In Model 1, ‘O’ adults had larger grey-matter volumes in two symmetrical clusters within the posterior ventral portion of the cerebellum. This was confirmed in Model 2. Additionally, non-‘O’ adults showed lower volume values in temporal and limbic regions, including the left hippocampus.

The cerebellar clusters were located in regions previously found to be part of a network responsible for sensorimotor integration. It is speculated that the structural reductions seen in non-‘O’ adults might result in a susceptibility to down-regulation of this network. This occurrence is likely to intensify along the ageing process and may contribute to foster cognitive decline. Although Model 2 seems to suggest that having a ‘O’ blood type might play a role in protection against those conditions in which temporal and mediotemporal volumetric loss is observed (Alzheimer’s disease), additional supporting evidence is needed.

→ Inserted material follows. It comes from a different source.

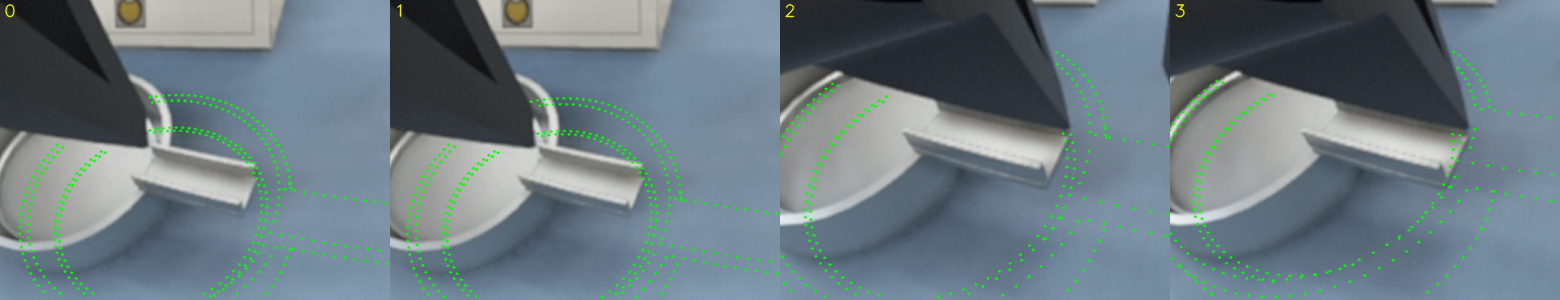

A number of potential biological processes might sustain these between-group differences, including sensorimotor ontogenesis, hormonal function, and a regional impact of cerebral amyloid angiopathy. These findings identify the cerebellar tissue as a candidate for further studying ABO function, and support a general association between ABO blood type and variance in the development of the nervous system.

The study was published in the journal The Brain Research Bulletin in July 2015.